次のような目安で進めると、スムーズに切り替えできるでしょう。
- 満了3週間前:他社にコンタクトを取り、現状・不満点・ 満了日を伝える。
- 満了2週間前:他社の提案を比較検討し、切り替え先を決定。現契約会社に「更新しない」旨を伝える。
→この際、レインズやポータルサイトの掲載を「いつまでに取り下げる」かも明確にしておきましょう。 - 満了翌日:新しい会社と媒介契約を結び、即日売却活動を再開。

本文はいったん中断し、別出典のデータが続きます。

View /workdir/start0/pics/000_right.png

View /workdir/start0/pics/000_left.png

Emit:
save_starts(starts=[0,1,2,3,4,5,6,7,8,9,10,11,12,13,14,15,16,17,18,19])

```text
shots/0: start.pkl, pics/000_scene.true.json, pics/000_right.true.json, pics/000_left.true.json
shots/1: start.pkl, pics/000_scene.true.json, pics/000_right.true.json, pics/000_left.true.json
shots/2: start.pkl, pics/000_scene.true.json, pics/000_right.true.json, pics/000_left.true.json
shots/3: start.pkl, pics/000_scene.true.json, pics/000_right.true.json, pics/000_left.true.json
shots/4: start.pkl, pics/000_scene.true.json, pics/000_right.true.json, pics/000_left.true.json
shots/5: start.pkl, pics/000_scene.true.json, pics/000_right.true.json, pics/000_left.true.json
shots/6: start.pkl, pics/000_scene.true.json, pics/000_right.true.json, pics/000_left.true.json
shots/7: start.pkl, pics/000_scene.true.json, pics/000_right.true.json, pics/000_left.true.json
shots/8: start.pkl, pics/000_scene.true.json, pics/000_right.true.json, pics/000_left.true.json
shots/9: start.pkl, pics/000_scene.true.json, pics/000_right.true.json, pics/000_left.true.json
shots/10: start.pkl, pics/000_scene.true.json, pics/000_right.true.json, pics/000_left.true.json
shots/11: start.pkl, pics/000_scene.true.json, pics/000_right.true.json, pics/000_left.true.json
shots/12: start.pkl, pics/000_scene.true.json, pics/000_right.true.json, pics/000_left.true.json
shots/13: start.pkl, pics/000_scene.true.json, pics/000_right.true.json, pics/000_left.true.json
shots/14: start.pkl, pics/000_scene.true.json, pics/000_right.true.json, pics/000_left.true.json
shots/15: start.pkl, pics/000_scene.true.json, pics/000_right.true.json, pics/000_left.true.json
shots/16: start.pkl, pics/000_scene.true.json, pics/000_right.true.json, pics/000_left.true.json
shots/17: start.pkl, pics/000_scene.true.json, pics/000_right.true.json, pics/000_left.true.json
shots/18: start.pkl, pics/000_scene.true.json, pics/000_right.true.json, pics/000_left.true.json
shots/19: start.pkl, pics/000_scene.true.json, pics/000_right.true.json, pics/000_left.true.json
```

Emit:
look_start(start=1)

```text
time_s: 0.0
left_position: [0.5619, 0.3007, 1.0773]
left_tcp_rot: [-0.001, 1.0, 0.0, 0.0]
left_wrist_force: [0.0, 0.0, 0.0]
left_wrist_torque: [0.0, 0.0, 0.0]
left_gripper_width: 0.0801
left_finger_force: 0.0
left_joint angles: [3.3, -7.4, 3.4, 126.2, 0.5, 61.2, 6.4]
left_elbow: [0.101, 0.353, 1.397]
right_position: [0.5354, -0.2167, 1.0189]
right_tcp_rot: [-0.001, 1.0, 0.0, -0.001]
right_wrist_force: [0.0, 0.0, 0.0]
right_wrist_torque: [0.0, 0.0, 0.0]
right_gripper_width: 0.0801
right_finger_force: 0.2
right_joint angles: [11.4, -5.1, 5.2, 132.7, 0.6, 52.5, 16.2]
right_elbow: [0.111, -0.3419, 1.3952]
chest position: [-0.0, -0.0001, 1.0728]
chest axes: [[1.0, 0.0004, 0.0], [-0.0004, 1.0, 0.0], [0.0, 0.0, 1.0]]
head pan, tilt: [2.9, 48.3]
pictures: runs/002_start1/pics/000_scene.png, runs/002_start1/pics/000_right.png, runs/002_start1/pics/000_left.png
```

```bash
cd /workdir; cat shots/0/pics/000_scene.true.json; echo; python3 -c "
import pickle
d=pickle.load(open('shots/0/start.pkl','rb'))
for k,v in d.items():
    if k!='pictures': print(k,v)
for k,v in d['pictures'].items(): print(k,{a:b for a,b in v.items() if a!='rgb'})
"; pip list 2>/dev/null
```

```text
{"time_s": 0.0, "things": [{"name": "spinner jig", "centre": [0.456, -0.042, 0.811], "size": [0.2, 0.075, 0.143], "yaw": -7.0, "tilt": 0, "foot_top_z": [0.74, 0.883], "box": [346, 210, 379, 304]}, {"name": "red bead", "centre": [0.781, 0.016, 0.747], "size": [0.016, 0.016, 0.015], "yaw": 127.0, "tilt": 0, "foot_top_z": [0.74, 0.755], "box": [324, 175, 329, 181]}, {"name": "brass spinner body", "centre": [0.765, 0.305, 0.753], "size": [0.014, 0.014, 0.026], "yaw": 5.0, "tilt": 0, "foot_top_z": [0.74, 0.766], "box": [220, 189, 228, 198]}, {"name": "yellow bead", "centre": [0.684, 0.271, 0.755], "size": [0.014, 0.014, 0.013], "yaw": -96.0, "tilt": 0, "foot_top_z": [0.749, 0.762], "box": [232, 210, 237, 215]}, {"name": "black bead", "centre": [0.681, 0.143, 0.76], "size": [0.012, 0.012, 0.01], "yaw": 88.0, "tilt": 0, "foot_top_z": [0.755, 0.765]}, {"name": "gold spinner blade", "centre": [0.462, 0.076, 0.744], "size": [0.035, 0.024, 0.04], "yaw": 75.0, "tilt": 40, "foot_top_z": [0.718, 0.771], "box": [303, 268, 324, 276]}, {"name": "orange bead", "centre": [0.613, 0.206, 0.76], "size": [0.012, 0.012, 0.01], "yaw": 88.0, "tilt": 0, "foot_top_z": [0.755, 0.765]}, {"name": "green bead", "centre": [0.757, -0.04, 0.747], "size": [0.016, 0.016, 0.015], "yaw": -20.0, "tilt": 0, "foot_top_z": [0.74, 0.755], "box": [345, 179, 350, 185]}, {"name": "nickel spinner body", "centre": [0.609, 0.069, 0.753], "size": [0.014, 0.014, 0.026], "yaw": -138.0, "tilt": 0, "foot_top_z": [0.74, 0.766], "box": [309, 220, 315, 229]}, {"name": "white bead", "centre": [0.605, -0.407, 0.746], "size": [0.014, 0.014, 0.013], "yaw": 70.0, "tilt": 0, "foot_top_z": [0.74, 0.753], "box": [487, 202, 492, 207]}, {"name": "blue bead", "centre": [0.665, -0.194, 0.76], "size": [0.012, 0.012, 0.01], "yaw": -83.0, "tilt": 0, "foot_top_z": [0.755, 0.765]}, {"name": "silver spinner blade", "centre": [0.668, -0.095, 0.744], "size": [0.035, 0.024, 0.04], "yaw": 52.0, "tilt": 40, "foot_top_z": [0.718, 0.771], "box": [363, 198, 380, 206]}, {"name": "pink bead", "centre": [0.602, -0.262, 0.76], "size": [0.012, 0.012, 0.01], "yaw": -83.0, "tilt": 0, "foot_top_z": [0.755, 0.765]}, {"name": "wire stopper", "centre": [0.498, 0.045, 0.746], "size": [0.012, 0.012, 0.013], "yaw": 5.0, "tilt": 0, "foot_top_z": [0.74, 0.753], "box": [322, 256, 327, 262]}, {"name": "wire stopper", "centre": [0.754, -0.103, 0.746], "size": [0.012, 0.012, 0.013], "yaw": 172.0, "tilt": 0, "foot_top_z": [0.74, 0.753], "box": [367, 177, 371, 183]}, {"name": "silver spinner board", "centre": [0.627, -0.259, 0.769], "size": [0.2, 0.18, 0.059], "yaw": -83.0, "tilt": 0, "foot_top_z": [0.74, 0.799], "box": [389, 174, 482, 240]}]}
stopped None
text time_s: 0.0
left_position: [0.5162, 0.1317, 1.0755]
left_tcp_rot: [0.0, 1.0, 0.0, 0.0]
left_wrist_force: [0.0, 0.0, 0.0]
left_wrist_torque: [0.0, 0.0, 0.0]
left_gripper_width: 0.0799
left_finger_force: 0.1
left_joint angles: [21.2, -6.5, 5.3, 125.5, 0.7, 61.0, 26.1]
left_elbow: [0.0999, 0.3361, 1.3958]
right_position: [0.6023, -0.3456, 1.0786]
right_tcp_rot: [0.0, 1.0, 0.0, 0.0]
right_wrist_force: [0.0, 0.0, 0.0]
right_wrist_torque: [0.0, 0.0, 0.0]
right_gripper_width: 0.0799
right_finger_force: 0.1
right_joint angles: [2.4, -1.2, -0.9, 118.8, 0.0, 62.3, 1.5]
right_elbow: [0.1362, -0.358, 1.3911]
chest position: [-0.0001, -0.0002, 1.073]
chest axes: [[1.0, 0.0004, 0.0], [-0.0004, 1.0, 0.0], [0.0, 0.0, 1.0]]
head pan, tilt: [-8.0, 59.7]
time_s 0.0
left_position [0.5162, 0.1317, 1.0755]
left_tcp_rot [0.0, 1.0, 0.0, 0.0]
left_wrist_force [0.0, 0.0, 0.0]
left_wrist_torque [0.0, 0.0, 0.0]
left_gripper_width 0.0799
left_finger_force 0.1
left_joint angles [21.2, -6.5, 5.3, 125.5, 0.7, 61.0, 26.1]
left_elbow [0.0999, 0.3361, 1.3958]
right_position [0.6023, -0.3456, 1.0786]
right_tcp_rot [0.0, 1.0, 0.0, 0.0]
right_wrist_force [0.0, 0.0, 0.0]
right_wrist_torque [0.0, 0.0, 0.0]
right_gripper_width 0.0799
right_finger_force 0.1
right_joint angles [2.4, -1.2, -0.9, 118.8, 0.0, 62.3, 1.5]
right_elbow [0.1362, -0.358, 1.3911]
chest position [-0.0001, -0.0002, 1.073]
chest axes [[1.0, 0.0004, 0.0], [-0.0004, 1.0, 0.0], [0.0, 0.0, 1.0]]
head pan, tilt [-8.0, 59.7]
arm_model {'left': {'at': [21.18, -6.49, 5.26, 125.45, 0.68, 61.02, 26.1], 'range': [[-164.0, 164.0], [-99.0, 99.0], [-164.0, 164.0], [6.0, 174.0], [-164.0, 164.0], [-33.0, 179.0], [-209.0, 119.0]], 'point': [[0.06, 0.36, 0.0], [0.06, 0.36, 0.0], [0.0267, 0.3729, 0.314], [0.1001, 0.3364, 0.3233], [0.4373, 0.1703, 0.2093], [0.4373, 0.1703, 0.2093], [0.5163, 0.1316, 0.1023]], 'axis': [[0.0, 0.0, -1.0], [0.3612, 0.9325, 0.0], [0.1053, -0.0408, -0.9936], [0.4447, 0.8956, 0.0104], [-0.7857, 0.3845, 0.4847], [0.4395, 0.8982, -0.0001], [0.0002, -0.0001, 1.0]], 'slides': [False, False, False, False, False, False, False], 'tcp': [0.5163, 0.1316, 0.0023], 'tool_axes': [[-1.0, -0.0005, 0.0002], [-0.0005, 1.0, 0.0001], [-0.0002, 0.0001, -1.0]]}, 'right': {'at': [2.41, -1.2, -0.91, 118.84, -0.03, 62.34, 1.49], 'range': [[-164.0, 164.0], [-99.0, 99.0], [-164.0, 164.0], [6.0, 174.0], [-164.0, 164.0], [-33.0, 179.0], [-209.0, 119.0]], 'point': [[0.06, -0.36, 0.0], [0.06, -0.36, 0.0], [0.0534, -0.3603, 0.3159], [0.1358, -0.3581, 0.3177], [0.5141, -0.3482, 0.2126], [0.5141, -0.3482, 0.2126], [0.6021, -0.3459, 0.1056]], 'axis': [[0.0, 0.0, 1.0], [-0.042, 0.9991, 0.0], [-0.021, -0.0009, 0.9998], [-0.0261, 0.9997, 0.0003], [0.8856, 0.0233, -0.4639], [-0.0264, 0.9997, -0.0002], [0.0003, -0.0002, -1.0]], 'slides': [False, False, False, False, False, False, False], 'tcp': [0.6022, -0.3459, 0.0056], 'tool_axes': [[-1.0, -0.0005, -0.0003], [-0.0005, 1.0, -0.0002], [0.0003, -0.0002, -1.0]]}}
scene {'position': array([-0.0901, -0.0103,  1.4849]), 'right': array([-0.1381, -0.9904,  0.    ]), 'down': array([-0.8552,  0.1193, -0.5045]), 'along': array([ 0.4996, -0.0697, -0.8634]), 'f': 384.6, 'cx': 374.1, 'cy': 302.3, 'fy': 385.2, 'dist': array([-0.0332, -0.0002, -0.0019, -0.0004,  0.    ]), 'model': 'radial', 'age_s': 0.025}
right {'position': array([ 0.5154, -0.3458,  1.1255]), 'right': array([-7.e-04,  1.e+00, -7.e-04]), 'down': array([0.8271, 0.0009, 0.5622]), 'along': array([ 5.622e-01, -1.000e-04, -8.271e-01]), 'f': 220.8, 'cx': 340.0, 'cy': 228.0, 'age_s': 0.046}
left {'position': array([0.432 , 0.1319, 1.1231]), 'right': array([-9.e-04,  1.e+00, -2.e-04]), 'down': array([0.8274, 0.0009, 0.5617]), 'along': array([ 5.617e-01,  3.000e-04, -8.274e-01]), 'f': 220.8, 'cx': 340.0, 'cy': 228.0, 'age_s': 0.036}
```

このスケジュールで動ければ、販売の空白期間を最小化できます。
また、口頭でも契約解除は成立しますが、後のトラブル防止のため書面での通知が確実です(できれば内容証明、少なくとも簡易書留ぐらいは付けておくべき)。
まとめ
媒介契約中でも、他社への査定依頼や相談は可能です。
実際に販売を切り替えるかどうかは、契約形態と期間に応じた手続きが必要になりますが、情報を集めずに不安を抱えたまま契約を続けるより、まず他社の意見・査定を取って自分の状況を客観視することが納得のいく売却への第一歩です。
一度担当者と顔を合わせた関係は、情が湧いて切り替え判断が鈍りがちなもの。ただ、売主にとって不動産は人生でも指折りの大きな資産です。
情ではなく情報で判断するために、他の会社の意見を聞いてみることも視野に入れてみましょう。